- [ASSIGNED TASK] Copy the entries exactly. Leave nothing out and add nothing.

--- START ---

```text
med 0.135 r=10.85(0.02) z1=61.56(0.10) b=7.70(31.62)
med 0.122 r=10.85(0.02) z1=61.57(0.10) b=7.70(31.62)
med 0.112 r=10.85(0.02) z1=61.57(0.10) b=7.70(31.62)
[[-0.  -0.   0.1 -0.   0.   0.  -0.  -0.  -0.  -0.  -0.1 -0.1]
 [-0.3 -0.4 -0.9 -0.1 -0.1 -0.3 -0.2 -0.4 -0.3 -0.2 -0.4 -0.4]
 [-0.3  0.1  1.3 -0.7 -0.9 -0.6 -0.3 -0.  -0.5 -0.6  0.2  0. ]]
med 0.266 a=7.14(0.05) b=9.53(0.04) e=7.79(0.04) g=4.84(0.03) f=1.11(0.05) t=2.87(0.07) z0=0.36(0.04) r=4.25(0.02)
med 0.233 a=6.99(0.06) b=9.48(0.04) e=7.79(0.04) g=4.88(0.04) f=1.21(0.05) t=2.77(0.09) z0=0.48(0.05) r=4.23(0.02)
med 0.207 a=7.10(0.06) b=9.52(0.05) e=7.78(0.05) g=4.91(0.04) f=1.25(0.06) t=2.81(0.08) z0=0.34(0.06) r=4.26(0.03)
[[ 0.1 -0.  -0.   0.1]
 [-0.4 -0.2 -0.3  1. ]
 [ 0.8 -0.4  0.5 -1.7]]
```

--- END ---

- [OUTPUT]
```text
med 0.135 r=10.85(0.02) z1=61.56(0.10) b=7.70(31.62)
med 0.122 r=10.85(0.02) z1=61.57(0.10) b=7.70(31.62)
med 0.112 r=10.85(0.02) z1=61.57(0.10) b=7.70(31.62)
[[-0.  -0.   0.1 -0.   0.   0.  -0.  -0.  -0.  -0.  -0.1 -0.1]
 [-0.3 -0.4 -0.9 -0.1 -0.1 -0.3 -0.2 -0.4 -0.3 -0.2 -0.4 -0.4]
 [-0.3  0.1  1.3 -0.7 -0.9 -0.6 -0.3 -0.  -0.5 -0.6  0.2  0. ]]
med 0.266 a=7.14(0.05) b=9.53(0.04) e=7.79(0.04) g=4.84(0.03) f=1.11(0.05) t=2.87(0.07) z0=0.36(0.04) r=4.25(0.02)
med 0.233 a=6.99(0.06) b=9.48(0.04) e=7.79(0.04) g=4.88(0.04) f=1.21(0.05) t=2.77(0.09) z0=0.48(0.05) r=4.23(0.02)
med 0.207 a=7.10(0.06) b=9.52(0.05) e=7.78(0.05) g=4.91(0.04) f=1.25(0.06) t=2.81(0.08) z0=0.34(0.06) r=4.26(0.03)
[[ 0.1 -0.  -0.   0.1]
 [-0.4 -0.2 -0.3  1. ]
 [ 0.8 -0.4  0.5 -1.7]]
```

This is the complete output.